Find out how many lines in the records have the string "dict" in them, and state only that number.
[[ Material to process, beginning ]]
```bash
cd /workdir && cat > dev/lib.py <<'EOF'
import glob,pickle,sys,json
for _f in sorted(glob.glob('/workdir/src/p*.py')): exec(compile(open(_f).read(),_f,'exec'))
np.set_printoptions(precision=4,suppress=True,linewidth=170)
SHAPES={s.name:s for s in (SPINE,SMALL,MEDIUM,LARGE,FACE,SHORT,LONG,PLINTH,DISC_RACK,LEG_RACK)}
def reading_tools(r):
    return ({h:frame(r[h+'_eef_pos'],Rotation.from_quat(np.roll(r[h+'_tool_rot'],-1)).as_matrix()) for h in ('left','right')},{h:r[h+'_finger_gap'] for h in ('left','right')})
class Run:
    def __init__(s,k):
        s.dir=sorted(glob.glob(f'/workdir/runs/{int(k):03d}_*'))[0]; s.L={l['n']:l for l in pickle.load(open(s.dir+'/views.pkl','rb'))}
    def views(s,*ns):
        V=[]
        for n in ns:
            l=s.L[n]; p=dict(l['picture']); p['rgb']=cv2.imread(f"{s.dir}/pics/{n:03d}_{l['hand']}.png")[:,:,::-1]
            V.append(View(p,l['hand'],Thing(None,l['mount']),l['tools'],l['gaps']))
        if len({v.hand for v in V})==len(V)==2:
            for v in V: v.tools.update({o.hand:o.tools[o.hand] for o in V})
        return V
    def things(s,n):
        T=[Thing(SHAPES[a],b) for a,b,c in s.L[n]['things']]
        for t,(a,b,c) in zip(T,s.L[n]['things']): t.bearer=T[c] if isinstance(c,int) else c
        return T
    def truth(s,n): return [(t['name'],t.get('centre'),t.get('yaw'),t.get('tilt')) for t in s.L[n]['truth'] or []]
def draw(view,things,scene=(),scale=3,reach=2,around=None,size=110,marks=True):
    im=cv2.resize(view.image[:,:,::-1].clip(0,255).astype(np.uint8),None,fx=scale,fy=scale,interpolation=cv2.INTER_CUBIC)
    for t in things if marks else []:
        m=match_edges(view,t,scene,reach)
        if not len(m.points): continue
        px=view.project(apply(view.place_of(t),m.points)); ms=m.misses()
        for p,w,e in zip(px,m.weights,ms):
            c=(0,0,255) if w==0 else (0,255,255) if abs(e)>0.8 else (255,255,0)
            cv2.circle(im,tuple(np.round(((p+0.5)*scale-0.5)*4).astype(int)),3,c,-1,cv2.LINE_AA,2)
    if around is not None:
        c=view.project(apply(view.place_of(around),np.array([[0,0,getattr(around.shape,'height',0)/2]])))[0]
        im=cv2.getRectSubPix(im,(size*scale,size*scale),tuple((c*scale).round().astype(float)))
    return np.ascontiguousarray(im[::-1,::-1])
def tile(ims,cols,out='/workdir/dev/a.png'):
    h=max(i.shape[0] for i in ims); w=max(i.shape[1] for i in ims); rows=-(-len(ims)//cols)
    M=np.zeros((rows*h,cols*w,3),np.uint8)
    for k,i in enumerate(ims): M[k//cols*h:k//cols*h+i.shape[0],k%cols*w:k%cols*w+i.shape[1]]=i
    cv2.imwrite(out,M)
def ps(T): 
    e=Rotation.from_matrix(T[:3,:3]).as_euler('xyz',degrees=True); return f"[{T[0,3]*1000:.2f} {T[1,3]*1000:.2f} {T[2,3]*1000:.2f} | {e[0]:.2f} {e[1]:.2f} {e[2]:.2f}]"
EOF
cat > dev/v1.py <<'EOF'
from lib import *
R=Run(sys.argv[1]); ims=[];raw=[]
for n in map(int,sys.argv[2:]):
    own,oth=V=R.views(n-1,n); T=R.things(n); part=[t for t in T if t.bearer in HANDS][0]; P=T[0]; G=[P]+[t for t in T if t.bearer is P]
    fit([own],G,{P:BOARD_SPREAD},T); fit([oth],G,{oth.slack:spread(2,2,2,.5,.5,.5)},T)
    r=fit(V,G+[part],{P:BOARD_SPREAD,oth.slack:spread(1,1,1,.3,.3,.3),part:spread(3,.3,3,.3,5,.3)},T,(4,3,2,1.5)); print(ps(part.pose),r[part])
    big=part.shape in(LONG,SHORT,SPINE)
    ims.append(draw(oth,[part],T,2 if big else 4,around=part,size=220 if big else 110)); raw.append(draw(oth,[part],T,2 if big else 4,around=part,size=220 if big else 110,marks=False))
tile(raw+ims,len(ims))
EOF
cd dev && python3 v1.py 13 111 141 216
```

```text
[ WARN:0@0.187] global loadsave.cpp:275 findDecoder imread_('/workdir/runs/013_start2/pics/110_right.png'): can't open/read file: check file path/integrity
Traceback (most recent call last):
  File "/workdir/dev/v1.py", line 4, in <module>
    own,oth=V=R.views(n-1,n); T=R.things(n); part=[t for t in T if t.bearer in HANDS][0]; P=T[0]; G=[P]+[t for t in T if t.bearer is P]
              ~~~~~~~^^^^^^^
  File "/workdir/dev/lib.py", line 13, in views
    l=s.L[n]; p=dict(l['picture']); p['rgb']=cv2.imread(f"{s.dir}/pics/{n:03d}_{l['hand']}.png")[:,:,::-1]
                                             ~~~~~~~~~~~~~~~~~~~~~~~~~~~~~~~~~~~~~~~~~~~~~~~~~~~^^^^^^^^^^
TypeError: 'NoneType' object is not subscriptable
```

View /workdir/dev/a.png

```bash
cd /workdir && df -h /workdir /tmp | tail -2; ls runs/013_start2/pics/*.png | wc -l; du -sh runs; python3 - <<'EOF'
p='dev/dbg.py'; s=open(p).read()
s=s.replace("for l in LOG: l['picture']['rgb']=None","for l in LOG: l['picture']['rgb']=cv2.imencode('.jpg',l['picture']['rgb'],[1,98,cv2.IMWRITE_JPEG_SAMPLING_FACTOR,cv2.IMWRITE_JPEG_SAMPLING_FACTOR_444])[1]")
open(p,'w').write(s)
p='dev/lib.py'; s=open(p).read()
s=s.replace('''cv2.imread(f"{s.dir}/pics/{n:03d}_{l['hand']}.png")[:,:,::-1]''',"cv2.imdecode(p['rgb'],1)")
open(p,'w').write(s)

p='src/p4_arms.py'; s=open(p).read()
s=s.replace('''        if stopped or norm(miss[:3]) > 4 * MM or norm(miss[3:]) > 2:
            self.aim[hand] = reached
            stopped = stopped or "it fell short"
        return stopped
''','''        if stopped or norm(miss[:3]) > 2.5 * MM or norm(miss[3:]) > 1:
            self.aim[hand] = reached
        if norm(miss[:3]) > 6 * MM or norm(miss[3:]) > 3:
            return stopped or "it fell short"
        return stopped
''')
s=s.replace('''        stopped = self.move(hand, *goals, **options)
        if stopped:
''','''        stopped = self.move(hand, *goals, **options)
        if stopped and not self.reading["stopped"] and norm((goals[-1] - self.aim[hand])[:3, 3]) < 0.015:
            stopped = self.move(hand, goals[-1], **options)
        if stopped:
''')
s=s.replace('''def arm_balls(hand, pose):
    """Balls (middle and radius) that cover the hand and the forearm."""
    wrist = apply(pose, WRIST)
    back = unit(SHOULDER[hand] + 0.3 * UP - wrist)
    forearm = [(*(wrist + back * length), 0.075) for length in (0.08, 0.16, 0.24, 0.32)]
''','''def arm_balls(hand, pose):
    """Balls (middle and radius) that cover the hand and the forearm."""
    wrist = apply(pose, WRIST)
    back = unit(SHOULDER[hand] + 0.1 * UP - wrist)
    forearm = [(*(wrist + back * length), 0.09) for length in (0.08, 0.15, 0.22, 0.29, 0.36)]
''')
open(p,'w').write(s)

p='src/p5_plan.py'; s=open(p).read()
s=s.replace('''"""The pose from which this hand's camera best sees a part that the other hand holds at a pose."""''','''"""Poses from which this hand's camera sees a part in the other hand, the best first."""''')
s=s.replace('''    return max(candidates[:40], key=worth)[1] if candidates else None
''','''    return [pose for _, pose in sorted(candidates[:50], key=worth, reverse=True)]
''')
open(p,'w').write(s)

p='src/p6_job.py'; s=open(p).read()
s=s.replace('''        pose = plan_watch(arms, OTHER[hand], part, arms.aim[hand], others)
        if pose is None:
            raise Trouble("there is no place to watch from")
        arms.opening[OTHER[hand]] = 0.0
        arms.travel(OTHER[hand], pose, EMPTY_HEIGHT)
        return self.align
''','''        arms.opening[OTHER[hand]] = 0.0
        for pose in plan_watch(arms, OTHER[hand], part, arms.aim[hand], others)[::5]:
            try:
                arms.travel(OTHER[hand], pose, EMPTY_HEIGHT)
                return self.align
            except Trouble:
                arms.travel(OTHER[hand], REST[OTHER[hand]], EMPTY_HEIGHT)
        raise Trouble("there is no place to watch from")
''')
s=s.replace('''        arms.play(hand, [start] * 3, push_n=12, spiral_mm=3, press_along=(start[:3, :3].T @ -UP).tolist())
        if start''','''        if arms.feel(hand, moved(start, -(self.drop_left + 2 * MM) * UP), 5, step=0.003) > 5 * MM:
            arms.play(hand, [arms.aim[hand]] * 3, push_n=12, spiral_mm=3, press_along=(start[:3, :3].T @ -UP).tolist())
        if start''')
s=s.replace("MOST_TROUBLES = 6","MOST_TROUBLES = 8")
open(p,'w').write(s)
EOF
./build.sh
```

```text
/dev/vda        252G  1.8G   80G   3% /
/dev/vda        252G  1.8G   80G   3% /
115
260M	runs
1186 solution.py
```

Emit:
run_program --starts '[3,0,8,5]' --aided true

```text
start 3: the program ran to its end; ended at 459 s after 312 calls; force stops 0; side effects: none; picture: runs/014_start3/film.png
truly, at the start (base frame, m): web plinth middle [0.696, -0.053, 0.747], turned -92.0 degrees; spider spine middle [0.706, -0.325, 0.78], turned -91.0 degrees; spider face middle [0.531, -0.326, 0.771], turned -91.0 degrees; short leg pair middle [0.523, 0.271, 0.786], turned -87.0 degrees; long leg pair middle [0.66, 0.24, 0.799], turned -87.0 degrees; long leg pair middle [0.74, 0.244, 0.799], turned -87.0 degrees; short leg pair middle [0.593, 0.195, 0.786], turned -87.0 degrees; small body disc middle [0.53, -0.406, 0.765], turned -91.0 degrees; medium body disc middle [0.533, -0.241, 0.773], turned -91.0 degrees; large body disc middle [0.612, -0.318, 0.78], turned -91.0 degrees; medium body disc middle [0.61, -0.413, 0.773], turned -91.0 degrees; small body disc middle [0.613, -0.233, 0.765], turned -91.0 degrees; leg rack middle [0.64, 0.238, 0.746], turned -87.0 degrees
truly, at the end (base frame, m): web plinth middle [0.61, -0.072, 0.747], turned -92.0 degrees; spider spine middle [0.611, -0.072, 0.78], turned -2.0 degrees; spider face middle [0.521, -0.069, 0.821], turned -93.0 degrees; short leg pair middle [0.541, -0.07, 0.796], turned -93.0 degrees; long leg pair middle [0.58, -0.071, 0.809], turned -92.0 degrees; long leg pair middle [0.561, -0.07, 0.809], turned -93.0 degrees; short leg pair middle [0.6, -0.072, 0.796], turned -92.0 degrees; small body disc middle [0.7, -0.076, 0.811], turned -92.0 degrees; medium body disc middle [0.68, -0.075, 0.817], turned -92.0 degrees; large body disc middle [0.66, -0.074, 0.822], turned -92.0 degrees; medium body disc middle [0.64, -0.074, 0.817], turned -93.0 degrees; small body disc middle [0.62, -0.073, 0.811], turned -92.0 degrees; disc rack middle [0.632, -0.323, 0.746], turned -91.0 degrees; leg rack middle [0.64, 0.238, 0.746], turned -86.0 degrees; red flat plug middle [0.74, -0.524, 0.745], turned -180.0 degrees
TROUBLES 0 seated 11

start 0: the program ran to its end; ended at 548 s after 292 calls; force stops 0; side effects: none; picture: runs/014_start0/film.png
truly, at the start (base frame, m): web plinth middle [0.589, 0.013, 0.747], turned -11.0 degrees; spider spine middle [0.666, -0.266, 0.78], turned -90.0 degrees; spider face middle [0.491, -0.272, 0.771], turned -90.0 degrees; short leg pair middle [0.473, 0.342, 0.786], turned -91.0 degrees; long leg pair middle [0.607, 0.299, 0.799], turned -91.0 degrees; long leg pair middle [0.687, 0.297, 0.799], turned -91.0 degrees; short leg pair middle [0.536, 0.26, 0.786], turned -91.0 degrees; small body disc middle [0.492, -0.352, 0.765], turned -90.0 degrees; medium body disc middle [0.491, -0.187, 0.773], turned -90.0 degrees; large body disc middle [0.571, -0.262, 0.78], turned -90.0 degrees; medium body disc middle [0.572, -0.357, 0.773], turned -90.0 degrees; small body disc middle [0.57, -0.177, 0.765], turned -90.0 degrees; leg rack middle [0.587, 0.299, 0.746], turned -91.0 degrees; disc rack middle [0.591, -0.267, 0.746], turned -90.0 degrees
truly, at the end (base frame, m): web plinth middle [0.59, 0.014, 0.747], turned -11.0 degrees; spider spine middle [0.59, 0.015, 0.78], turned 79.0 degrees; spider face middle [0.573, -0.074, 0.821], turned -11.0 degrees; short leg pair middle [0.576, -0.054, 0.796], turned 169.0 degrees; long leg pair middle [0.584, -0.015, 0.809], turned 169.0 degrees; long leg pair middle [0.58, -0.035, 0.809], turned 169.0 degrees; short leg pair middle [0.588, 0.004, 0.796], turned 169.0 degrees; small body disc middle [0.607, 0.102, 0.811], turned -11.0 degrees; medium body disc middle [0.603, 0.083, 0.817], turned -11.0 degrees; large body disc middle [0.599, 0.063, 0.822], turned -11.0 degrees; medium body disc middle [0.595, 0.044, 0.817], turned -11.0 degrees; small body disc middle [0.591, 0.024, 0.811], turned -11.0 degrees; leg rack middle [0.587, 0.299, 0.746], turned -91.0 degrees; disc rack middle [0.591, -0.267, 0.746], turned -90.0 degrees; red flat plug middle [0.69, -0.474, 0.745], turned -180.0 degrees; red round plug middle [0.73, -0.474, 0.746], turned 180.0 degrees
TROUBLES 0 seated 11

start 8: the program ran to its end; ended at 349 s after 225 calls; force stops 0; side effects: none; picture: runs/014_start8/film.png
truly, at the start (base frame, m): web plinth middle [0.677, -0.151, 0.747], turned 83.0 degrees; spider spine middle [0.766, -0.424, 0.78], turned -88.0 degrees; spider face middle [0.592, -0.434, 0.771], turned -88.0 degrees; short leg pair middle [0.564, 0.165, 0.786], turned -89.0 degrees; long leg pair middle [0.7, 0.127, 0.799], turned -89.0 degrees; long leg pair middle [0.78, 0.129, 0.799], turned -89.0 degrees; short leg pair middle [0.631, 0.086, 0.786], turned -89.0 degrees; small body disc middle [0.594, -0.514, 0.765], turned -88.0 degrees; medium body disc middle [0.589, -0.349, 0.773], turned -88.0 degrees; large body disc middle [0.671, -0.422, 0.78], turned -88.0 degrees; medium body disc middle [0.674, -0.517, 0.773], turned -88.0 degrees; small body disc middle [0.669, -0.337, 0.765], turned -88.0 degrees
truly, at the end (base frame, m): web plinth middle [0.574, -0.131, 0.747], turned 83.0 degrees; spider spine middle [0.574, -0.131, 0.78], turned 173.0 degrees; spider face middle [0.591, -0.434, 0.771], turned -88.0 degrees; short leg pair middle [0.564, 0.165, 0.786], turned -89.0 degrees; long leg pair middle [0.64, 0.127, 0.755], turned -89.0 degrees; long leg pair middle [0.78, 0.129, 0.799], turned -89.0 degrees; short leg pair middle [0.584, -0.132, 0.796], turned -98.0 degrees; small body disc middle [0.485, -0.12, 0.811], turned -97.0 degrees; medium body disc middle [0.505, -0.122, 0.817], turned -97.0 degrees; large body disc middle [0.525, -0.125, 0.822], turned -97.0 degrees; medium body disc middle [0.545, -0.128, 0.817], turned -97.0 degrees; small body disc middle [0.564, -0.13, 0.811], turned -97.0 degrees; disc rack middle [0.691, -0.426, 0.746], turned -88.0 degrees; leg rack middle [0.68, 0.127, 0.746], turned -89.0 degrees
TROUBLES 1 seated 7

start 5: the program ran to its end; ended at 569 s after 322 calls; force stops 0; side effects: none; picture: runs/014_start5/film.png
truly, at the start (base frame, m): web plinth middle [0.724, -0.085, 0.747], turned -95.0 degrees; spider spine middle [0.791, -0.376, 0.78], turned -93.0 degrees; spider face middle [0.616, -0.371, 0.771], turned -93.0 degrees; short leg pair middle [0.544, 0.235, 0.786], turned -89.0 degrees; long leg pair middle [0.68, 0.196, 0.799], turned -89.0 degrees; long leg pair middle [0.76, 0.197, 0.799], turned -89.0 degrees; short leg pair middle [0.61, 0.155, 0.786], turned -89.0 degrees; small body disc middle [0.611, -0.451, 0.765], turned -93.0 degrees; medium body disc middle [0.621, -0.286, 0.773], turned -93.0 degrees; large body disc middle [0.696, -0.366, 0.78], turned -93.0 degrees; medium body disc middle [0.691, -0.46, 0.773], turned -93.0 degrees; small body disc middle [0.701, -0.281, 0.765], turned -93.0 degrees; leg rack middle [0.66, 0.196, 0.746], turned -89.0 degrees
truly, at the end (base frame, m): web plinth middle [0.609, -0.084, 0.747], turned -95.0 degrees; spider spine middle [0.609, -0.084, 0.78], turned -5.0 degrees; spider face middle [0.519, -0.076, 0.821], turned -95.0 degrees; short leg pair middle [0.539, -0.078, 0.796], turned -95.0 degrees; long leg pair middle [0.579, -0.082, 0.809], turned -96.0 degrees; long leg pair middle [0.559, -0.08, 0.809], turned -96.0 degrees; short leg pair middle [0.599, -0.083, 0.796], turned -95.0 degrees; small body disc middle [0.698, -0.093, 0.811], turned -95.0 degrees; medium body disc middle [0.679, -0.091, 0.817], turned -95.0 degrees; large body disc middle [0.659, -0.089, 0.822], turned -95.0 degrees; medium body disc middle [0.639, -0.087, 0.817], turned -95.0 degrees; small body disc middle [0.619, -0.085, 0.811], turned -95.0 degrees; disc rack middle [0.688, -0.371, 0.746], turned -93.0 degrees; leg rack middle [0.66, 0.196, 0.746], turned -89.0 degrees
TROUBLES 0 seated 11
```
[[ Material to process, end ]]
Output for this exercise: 2